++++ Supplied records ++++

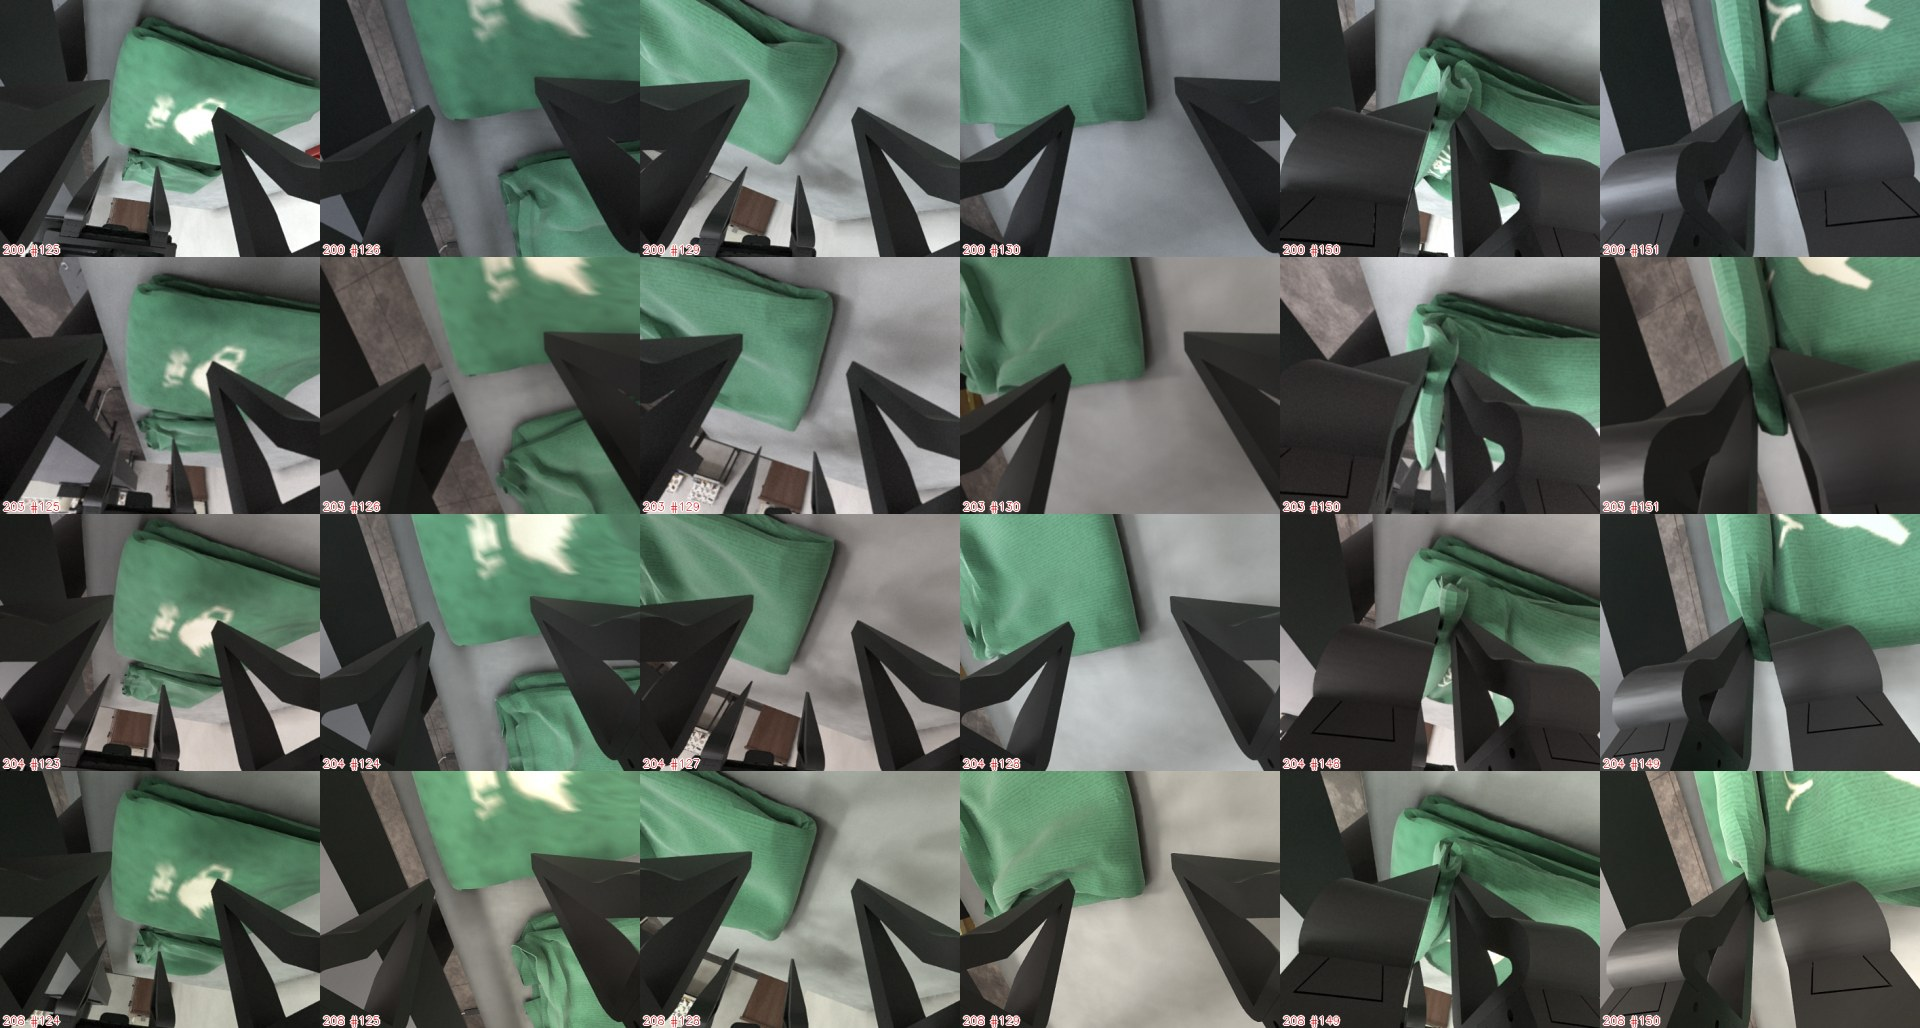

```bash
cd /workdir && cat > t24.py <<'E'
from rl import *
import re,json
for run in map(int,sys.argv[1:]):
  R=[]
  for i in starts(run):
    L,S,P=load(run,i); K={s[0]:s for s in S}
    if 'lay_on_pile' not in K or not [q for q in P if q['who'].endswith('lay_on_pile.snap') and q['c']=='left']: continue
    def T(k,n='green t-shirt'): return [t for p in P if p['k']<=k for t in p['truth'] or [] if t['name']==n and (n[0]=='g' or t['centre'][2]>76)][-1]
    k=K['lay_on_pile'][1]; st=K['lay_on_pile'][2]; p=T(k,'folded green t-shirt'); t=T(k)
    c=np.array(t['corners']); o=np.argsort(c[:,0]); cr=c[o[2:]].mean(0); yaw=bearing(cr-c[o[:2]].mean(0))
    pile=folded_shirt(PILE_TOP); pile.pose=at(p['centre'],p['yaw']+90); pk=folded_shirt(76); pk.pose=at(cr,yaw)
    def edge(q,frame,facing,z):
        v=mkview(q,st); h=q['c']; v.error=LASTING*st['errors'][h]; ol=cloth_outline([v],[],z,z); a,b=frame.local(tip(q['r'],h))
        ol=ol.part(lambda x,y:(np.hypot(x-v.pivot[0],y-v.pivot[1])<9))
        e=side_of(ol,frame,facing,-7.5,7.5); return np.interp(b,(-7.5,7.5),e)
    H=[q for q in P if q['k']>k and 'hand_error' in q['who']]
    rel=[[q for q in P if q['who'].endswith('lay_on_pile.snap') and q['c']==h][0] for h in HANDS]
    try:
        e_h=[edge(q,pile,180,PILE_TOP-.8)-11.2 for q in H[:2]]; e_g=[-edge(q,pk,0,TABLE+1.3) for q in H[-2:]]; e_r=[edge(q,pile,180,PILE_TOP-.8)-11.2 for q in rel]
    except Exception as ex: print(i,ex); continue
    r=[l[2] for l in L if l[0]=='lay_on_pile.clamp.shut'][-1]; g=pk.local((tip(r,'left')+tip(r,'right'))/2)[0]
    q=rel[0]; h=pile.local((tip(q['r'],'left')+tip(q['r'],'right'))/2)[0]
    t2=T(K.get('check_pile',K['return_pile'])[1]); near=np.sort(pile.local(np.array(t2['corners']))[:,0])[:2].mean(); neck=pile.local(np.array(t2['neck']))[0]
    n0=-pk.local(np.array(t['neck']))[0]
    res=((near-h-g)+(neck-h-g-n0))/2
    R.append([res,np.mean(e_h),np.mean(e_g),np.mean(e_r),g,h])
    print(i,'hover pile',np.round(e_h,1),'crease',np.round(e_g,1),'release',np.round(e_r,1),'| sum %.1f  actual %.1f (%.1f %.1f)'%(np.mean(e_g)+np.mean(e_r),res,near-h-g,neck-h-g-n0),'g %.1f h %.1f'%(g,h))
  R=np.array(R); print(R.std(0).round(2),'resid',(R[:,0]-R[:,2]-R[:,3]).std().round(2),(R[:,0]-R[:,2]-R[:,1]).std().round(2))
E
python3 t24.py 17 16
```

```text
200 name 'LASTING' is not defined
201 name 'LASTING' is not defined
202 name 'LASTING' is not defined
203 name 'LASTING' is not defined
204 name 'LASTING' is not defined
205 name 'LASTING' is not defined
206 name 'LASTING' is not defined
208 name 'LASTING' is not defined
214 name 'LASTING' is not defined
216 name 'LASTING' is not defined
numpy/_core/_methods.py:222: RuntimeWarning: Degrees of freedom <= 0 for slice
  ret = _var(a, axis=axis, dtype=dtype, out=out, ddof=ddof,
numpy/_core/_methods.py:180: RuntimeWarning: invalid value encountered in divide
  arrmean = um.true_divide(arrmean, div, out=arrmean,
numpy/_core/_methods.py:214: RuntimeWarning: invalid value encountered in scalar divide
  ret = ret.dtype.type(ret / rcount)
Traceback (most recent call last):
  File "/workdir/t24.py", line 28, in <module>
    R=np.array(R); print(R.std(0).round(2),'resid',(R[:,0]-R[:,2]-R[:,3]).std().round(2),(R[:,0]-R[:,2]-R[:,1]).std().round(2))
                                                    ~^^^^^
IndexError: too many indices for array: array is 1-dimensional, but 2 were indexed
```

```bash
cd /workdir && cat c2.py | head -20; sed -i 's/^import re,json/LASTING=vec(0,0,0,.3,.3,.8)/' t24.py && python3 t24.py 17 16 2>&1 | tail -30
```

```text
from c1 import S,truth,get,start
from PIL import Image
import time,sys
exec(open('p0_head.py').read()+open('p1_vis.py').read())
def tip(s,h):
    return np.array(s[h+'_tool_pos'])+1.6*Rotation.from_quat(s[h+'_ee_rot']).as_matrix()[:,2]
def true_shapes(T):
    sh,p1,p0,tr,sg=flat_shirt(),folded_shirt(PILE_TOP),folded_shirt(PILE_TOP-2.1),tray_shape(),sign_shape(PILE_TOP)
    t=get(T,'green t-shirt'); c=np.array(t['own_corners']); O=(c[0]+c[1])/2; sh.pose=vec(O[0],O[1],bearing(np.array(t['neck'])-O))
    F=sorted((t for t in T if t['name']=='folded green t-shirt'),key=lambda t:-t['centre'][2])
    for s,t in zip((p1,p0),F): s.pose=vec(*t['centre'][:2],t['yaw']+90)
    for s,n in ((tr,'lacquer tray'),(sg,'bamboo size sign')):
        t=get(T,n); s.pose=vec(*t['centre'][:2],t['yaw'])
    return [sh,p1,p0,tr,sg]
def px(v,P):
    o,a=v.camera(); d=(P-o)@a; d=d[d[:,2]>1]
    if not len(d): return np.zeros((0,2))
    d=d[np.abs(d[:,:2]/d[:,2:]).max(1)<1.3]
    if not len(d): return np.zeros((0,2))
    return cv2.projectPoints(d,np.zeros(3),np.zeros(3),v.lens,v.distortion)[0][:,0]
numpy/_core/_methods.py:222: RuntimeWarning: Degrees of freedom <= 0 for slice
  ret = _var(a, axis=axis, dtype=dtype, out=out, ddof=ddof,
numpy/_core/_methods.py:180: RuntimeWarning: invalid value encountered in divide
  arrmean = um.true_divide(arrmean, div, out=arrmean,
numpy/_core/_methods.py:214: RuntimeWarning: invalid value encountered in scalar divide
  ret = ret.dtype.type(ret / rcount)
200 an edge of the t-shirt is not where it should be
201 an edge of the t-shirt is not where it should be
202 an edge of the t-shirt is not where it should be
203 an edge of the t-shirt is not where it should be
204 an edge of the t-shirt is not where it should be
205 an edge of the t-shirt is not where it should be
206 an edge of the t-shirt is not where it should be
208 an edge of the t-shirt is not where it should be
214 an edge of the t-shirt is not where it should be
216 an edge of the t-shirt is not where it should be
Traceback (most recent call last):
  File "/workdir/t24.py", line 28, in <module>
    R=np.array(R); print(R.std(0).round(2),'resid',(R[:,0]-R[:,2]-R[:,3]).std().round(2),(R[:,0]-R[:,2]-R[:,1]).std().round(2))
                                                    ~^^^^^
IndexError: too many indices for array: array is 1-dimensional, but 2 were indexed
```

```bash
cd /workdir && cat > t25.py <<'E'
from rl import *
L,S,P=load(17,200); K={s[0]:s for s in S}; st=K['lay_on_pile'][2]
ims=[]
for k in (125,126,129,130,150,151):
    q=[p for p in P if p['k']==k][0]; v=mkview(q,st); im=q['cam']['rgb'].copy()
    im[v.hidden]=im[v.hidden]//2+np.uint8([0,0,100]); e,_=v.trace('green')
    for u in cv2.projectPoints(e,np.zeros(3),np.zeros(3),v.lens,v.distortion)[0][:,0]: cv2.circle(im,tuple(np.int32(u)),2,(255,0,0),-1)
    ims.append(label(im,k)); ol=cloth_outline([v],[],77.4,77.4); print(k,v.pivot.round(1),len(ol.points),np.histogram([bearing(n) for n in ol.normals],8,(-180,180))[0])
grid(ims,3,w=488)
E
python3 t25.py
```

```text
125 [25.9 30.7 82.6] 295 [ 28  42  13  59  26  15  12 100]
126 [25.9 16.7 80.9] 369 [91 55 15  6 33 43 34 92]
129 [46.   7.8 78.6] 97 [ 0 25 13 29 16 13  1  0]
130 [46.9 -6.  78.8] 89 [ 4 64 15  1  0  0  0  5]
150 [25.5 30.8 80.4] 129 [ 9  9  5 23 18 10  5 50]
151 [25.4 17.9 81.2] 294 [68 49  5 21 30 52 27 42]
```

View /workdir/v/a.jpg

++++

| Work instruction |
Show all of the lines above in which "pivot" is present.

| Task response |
        ol=ol.part(lambda x,y:(np.hypot(x-v.pivot[0],y-v.pivot[1])<9))
    ims.append(label(im,k)); ol=cloth_outline([v],[],77.4,77.4); print(k,v.pivot.round(1),len(ol.points),np.histogram([bearing(n) for n in ol.normals],8,(-180,180))[0])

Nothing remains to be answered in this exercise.